Eğer doğada yürüyeceksem mutlaka bir sopa bulur, alırım. Yokuş çıkarken çok yararlı olur. Bir de çakal, vahşi köpek gibi hayvanatın olduğu yerlerde korkutma amaçlı kullanılabilir. Gerçi kedi, köpek ve diğer hayvanlarla içimden konuşup, onları sakinleştirebilme gibi bir yeteneğim olsa da, yokuşlar pek de sevmediğim şeyler.Bronşit yatkını, alerjik bir insan olduğumdan biraz zorlanınca hemen nefes nefese kalırım. Okuldayken de yokuşlar beni mahvederdi. Bu sopalar biraz yardımcı oluyor.

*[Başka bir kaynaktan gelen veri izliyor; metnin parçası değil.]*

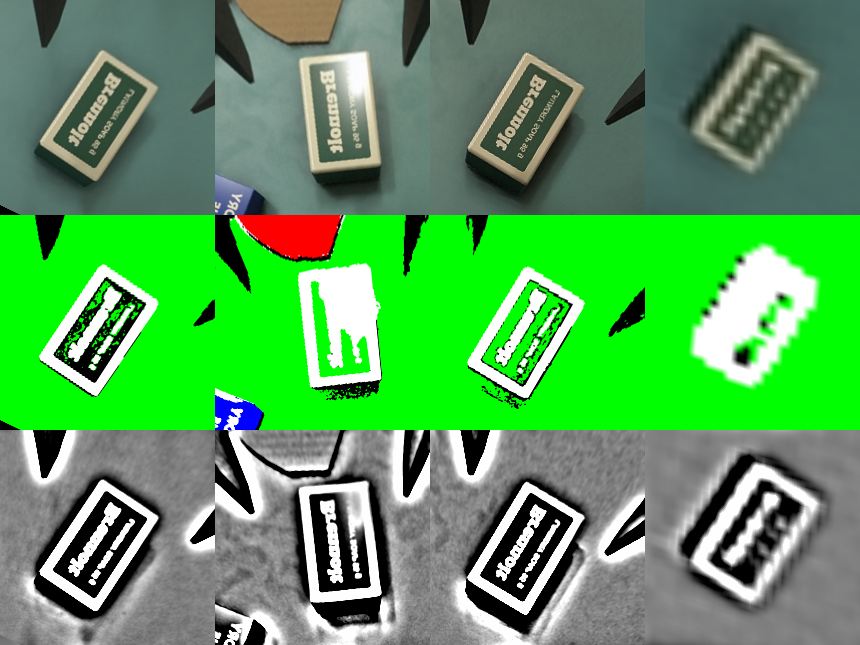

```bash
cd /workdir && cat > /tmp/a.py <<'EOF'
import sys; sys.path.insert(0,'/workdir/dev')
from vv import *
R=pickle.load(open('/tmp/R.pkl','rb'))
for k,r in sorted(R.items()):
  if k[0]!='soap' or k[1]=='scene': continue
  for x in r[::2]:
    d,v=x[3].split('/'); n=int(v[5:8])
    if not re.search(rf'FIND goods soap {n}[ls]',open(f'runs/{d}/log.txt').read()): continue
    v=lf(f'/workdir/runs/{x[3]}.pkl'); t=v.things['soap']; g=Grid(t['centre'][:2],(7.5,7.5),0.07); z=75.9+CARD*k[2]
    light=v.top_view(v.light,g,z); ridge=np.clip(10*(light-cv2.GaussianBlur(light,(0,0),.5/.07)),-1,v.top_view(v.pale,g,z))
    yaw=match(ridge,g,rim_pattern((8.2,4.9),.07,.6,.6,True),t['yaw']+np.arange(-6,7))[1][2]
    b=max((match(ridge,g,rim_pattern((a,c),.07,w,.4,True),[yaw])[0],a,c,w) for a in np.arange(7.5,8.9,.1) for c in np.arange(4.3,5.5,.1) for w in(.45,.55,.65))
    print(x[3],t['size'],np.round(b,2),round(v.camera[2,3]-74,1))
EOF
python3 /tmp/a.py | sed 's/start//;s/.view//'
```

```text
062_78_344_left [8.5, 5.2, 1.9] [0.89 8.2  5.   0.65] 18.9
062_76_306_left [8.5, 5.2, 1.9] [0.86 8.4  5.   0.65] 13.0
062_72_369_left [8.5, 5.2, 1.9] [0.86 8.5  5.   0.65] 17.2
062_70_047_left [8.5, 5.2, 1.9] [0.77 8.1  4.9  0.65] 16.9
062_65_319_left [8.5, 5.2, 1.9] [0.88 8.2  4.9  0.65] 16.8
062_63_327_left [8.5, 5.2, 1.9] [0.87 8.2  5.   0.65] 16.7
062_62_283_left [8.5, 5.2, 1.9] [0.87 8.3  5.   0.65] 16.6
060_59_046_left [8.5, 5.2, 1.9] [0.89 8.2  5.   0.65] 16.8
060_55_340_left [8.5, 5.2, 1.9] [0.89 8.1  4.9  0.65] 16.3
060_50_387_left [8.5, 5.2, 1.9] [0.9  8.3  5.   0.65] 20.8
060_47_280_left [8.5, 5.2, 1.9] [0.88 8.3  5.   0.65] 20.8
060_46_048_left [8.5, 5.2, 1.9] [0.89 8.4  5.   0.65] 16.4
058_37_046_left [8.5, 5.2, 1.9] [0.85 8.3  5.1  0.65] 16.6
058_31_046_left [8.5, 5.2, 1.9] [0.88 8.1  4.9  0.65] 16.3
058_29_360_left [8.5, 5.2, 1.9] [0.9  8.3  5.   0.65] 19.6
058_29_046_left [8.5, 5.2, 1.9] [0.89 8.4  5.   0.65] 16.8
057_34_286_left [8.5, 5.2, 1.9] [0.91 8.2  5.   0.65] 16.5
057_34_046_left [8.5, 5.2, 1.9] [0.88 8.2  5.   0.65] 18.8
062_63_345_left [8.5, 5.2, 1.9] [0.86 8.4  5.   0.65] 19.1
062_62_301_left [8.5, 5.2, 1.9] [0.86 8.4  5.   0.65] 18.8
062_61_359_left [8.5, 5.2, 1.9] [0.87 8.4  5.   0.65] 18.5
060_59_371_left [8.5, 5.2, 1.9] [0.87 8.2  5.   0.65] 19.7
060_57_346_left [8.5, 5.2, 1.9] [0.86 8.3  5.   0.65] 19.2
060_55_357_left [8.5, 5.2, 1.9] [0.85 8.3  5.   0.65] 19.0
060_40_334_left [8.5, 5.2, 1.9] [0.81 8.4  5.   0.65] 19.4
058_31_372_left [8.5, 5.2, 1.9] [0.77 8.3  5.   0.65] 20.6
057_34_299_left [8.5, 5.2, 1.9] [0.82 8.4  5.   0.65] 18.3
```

Doğa yürüyüşlerinde ağaç, ot, toprak çiçek böcek incelemekten, kozalak, çalı çırpı, deniz kenarındaysam deniz kabuğu, minare toplamaktan doğru düzgün yürüyemem. Evin içi başkalarının dönüp de bakmayacağı, hatta çöp olarak gördüğü, ama benim tarihi eser gibi baş köşelere koyduğum bir çok nesneyle doludur. Bahçem olduğundan bazen başka bahçelere çok takılırım. Tohum topladığım, ya da çiçekleri daldırayım diye bir dal çaldığım olmuyor değil. Bu ağaçtan da dikeyim, şu çiçekten de olsa gibi düşüncelerle, bazen yolu kaybedip abuk subuk sokaklara daldığım olur. Zaten yön duygum çok fazla gelişmemiştir. Bazen çok sık gitmediğim yerlerde kaybolur, bir erkek gibi kimseye de yolu sormadan gecikmeli de olsa eve dönerim.
Twitter’da ve bazı başka yerlerde yagmurusevenkadin adını kullanıyorum. Yağmuru pencereden seyretmekten çok da, yağmurda yürümekten, ıslanmaktan hoşlanırım. Dolayısıyla bir çift yağmur çizmesi, yağmurluk hazırda bekler. Şemsiye kullanmaktan pek hoşlanmam, dolayısıyla kapüşonu olan bir anorak yeter de , artar bile. Sokaklarda ” Bu sabaaah yağmur var İstanbul’daaaa” diye hiç utanmadan şarkı söyleyerek yürüyen birini görürseniz; şarkı söylerken bir yandan da ıslak kedileri beslemeye çalışıyorsa, bilin ki o benim. Günlük ilacımı almak için sokakları arşınlıyorum mutlulukla.
* Hipokrat
** https://instagram.com/istanbulstraycats/
Permalink //
Nilgün’cüm,
Yazılarını okudukça,
benim seninle ayni zamanlarda benzeri olayları, ayni duygularla
yaşadığımı sanıyorum.
Ege ve özellikle Seferihisar tasfirlerini aynen hissediyorum…Mandalina bahçelerinin
kokusunu duyuyorum…
Sakarlığını ne kadar sevimli ve içten analatıyorsun.
Beni güzel anılara taşıyorsun. Teşekkürler…
Permalink //
İnsanın çocukluk gözlemleri ve anıları aklında çok net ve canlı kalıyor. Hele de güzel şeyler yaşamışsa, biz Seferihisar’ı hep güzel anımsıyoruz sanırım, çocukluğumuzu renklendirmiş ne güzel.